Al penetrar en la fresca oscuridad del vestíbulo, oyó un ruido procedente de la biblioteca. Frunció el ceño.
La biblioteca de la Academia era una sala de amplias ventanas a la que se accedía a través de un breve pasillo a la derecha de la entrada principal. En aquel momento la puerta se hallaba abierta, lo cual era extraño, pues se suponía que las clases habían sido suspendidas y los alumnos no tenían por costumbre dedicar los días de fiesta a consultar textos. Pero, quizás, algún mentor…
Con ánimo confiado, se acercó y asomó la cabeza por el umbral.
Por las ventanas sin postigos penetraban las sobras de luz del banquete del ocaso. Las primeras mesas se hallaban vacías, las siguientes también, y al fondo… Al fondo descubrió una mesa atiborrada de papiros, pero nadie ocupaba la silla. Y las estanterías donde se guardaban celosamente los textos filosóficos (entre ellos, más de una copia de los Diálogos de Platón), así como obras poéticas y dramáticas, no parecían haber sido alteradas. «Un momento, las de la esquina izquierda…»
Había un hombre de espaldas en aquella esquina. Estaba agachado buscando en la zona inferior, por eso Diágoras no lo había visto antes. El hombre se incorporó bruscamente con un papiro entre sus manos, y Diágoras no necesitó ver su rostro para reconocerlo.
– ¡Heracles!
El Descifrador dio media vuelta con inusitada rapidez, como un caballo fustigado por el látigo.
– ¡Ah, eres tú, Diágoras!… Cuando me invitaste a la Academia conocí a un par de esclavos que hoy me han facilitado la entrada a la biblioteca. No te enfades con ellos… ni conmigo, por supuesto…

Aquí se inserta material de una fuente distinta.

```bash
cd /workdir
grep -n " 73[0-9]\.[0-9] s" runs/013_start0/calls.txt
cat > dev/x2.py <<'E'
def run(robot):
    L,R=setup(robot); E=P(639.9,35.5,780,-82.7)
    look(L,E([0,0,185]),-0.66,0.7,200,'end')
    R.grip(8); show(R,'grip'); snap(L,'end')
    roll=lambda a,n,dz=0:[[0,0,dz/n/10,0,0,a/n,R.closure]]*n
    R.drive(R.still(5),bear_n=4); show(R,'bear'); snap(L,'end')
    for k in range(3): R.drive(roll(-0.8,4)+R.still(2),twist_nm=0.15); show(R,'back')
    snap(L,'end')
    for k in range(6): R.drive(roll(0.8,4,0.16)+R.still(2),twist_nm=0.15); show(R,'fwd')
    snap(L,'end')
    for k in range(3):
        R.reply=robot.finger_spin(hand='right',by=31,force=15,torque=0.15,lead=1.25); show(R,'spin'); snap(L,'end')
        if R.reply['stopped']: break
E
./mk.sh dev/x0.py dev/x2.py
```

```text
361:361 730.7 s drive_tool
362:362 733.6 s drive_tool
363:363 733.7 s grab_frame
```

El filósofo pensó al pronto que se hallaba enfermo, tal era la palidez extrema que desangraba su semblante.
– Pero ¿qué…?
– Por la sagrada égida de Zeus -lo interrumpió Heracles, trémulo-: Nos enfrentamos a un mal poderoso y extraño, Diágoras; a un mal que, como los abismos del Ponto, no parece tener fondo y se oscurece más conforme más nos hundimos en él. ¡Nos han engañado!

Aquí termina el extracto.